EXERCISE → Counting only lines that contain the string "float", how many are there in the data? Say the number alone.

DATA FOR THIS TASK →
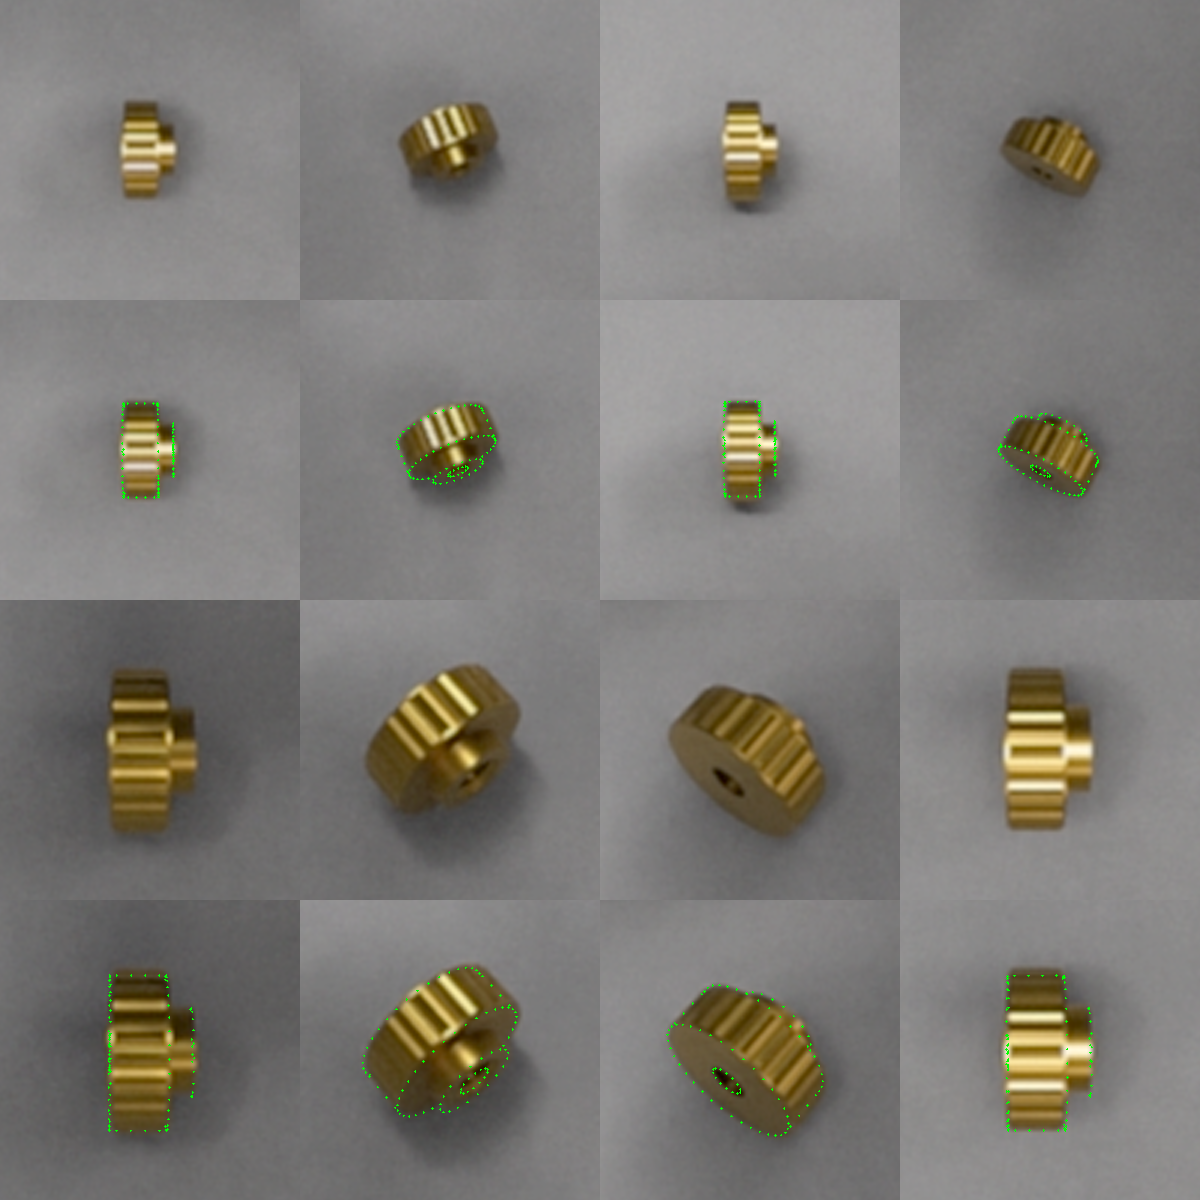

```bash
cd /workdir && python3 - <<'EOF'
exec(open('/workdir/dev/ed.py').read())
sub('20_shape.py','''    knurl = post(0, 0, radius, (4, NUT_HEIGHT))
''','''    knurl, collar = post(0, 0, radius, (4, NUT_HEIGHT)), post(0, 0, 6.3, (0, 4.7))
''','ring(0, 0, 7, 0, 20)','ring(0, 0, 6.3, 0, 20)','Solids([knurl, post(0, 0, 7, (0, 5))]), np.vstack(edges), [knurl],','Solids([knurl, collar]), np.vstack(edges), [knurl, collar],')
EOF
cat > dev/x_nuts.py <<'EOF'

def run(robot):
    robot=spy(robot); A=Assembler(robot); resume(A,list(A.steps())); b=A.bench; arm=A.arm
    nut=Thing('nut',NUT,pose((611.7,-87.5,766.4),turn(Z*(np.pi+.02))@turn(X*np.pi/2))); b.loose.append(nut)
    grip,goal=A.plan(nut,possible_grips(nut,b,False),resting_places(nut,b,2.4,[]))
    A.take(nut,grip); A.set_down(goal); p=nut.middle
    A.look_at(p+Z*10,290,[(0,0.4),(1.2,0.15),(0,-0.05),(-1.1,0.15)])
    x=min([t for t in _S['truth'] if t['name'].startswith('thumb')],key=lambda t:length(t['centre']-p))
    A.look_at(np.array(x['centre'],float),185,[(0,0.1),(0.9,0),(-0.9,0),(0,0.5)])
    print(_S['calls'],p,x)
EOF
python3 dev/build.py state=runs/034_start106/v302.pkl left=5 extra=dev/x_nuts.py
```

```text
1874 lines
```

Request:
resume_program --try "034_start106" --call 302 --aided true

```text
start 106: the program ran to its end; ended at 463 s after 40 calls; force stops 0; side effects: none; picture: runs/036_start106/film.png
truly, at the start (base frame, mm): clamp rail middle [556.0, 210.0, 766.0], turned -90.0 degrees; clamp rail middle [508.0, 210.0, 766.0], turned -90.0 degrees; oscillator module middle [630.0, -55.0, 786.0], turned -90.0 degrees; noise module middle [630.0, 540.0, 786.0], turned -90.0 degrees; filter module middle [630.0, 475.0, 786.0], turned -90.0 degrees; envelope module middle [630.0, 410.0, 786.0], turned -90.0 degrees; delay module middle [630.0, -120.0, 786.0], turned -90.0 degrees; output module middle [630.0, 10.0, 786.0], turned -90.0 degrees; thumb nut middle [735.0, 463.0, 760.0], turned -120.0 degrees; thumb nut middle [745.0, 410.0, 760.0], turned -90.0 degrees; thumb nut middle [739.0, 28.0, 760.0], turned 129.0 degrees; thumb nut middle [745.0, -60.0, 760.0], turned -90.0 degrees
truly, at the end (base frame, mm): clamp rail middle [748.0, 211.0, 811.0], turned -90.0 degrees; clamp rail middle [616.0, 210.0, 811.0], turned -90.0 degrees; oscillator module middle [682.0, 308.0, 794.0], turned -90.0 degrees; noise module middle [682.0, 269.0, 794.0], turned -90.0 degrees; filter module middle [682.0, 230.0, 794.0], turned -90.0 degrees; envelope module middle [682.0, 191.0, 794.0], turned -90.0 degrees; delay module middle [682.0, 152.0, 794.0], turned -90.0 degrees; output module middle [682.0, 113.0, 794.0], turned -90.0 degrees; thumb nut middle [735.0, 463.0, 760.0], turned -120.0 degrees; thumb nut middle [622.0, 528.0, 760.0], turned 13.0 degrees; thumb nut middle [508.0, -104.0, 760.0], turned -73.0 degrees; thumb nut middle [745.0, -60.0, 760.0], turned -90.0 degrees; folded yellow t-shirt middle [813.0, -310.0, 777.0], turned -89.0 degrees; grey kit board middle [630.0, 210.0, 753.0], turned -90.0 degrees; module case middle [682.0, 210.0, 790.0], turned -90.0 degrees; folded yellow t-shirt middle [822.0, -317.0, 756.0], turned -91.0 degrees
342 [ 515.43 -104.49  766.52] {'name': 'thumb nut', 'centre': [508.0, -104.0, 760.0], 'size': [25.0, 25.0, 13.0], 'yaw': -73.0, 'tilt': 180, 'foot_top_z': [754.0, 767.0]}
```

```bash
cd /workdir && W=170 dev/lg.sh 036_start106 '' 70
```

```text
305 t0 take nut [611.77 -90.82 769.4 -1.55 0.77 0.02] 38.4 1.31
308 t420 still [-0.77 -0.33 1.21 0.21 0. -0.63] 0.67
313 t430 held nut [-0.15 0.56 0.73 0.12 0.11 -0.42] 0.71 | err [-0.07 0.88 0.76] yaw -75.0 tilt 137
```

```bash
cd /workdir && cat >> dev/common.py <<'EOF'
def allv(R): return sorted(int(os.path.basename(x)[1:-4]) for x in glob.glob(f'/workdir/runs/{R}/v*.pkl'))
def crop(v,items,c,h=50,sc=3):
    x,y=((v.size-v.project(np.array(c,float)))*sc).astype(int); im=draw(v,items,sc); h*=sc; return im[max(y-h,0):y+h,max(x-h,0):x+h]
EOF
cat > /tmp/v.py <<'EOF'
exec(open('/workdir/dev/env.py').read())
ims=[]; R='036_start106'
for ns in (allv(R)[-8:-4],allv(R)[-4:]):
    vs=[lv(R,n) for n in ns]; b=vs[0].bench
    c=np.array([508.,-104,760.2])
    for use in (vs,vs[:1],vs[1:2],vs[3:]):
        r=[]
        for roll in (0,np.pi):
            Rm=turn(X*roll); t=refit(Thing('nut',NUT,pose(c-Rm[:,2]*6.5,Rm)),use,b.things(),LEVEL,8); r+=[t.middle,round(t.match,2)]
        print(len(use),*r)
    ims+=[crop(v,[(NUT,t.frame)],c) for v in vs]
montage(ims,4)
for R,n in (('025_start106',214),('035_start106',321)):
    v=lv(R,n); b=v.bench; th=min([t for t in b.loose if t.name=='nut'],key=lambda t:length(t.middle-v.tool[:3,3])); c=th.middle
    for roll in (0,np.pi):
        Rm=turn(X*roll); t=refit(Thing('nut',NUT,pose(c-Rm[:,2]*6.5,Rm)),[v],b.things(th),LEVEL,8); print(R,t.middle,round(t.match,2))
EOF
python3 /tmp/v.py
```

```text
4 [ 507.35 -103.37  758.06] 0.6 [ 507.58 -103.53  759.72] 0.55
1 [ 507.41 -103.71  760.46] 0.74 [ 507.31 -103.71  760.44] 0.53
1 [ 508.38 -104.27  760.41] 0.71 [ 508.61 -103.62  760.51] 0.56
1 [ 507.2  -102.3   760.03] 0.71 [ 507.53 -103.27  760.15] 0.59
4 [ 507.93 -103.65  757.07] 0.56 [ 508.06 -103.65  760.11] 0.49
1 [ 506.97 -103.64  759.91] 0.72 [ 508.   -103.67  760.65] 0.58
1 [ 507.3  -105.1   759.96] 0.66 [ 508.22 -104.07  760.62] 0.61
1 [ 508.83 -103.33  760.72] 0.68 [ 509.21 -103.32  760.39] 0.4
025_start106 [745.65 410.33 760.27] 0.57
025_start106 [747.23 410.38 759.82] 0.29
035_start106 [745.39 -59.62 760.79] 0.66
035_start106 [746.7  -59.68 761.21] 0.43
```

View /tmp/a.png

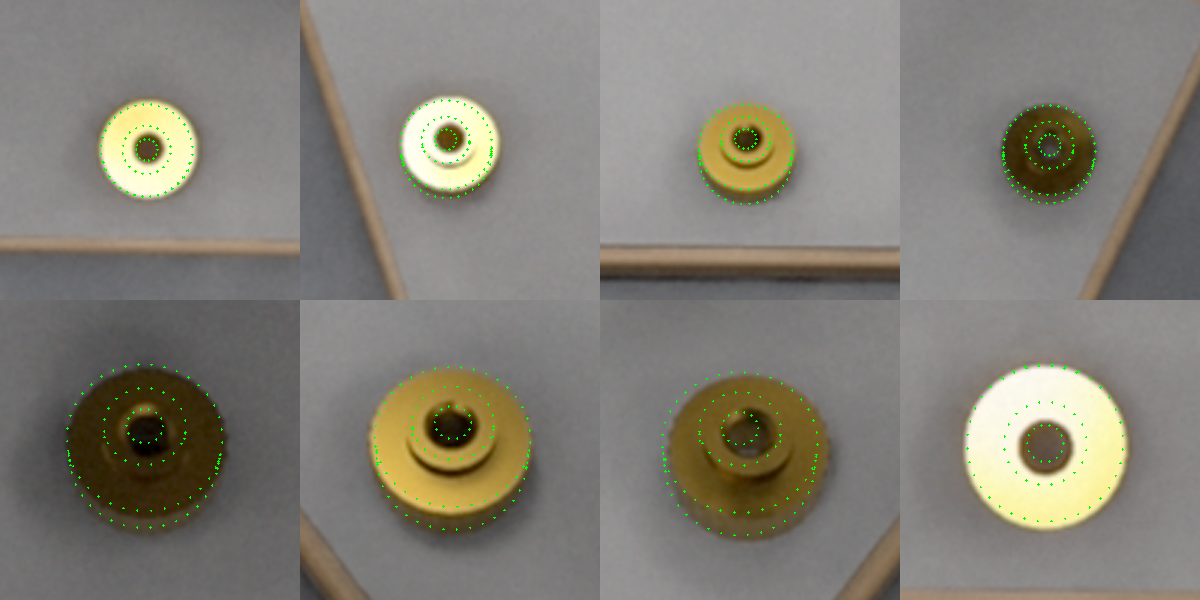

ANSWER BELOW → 2